My blog reviews movies as political, historical or social commentary with intentional disregard for their artistic or cinematic value. One foe of American political scientists and economists is that they ignore movies as sources to inform them on changes in American culture, view exoticism as a hallmark of "foreigness" and, at the same time, impart American values and judgment to foreign movies.
Saturday, October 10, 2015
Ridley Scott, The Martian
The creators, unlike Interstellar and Gravity, carefully avoided illogical twists. All the stretching of technical/physical/biological facts has been performed accurately, without obvious violence done to the plot or elementary logic.
Yet, the author(s) forgot that all movies (or novels, for that matter) is about human conflict. It takes an enormous talent and ingenuity to infuse one-man show with the conflict sufficient to drive complex narrative, such as in the "Life of Pi." A few well-designed jokes as in "Martian" are not enough. While Matt Damon and Jessica Chastain are forever wed to sci-fi, another master actors such as Jeff Daniels, Sean Bean and, especially, Kirsten Wiig are being lost as the screen savers with little characterization. In these stock roles it would work better to cast relatively unknown, aspiring starlets such as McKenzie Davis ("Mindy Park").

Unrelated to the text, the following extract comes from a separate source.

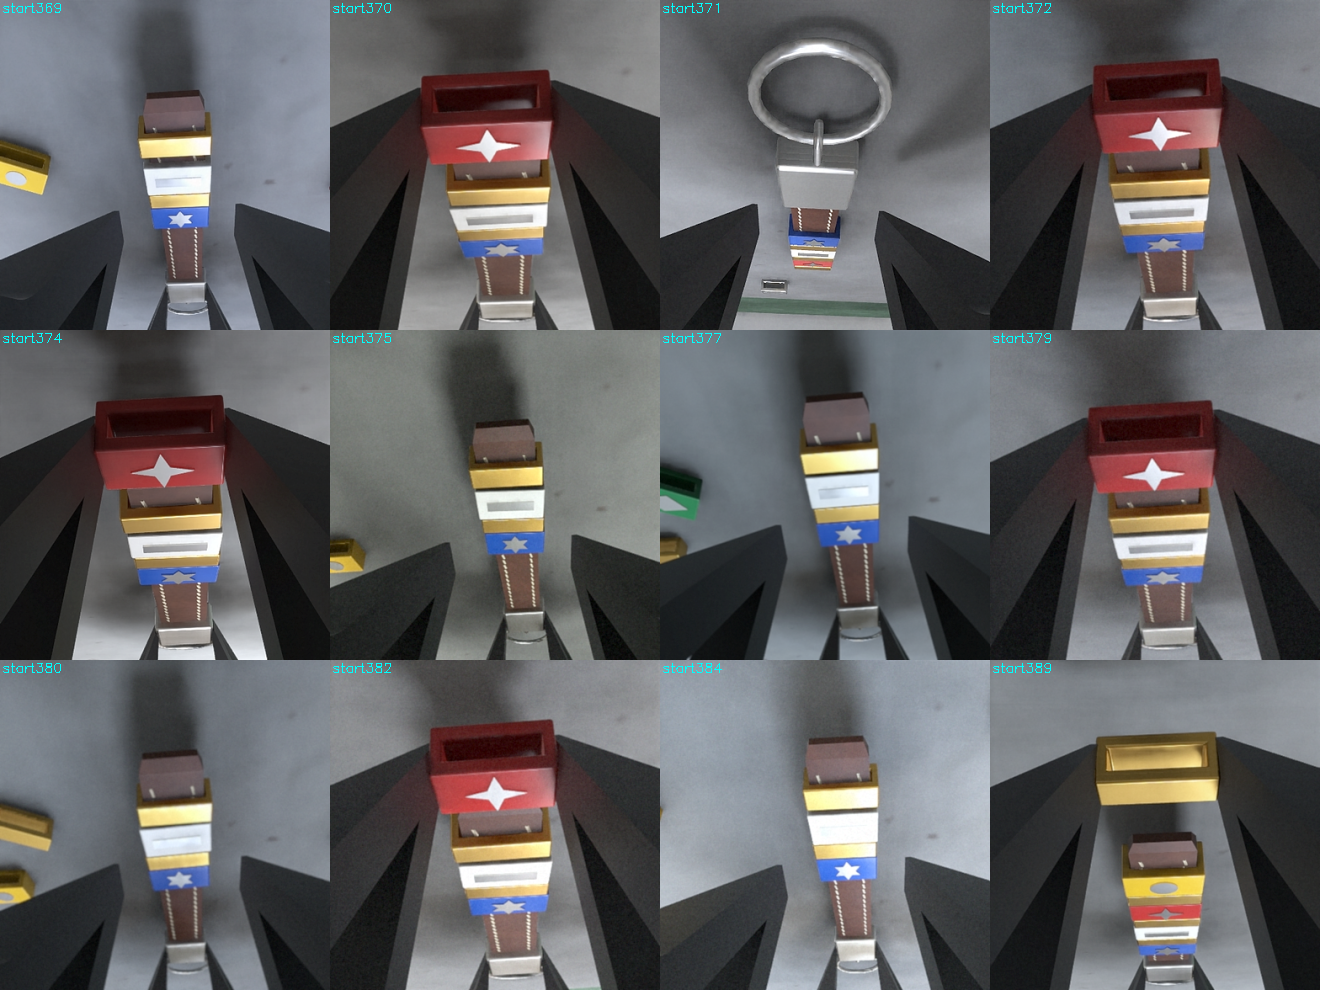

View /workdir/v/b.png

P.S. Compare descriptions at http://mars2044.blogspot.com/
Tuesday, September 22, 2015
Black Mass
Johnny Depp got his acting grove back. Yet, with all his wealth he does not choose more deep roles with top directors preferring stock roles, which he plays excellently but which will not be remembered. Supporting cast is terrific, especially enigmatic Benedict Cumberbatch, playing his university president brother but the movie is just another well-made crime thriller.
Ricky and the Flash
The movie is subtly subversive with its overthrowing of the stereotypes and could not be made 20 years ago. That is, an indie rocker from California is a Tea Party-style conservative. She is shunned by her gay son. Her former husband, a corporate shill from Indiana masterfully played by Kevin Kline is a liberal and lives in a multiracial family.
Ricki's lover, a much younger Latino man, is a sensitive and supportive guy. On the contrary, her son's future bride comes from visibly upper middle class, culturally conservative Hispanics disapproving of their future mother-in-law and rock in general.
Too bad, that the rest is just a vehicle to showcase Meryl's fantastic capabilities.
Monday, August 3, 2015
Saturday, May 23, 2015
Game of Thrones II
As an astronomical joke, I describe the world(s) of the Game of Thrones in my "technical" blog.
Seriously, one of the main attractions of the "Games" was its slow, "realistic" pace [GoT]. When the producers ratcheted it up more in line with the tempo of feature-length movies, it became more visually comprehensible but the charm is lost.
Saturday, May 16, 2015
Ex Machina vs. Her
Ex Machina is a retell of Dr. Frankenstein story for a new robotic era. It is stylish and well shot but it endows robot with human motivations and logic. Her is endowed with the strangeness of human-software relationship. Operational system is not so unhuman as to be totally opaque to human understanding, yet significantly different in its behavioral motivation and patterns. Furthermore, the Vicander-Gleeson duo does not stand up to the brilliance and subtlety of the Phoenix-Johansson duo.
P.S. There are also two bloopers in Ex Machina. When the mad billionaire-scientist's villa is out of juice, all doors must open, not shut down because they were reprogrammed that way. Second, the robot girl did not acquire autonomous source of energy to function in a human environment.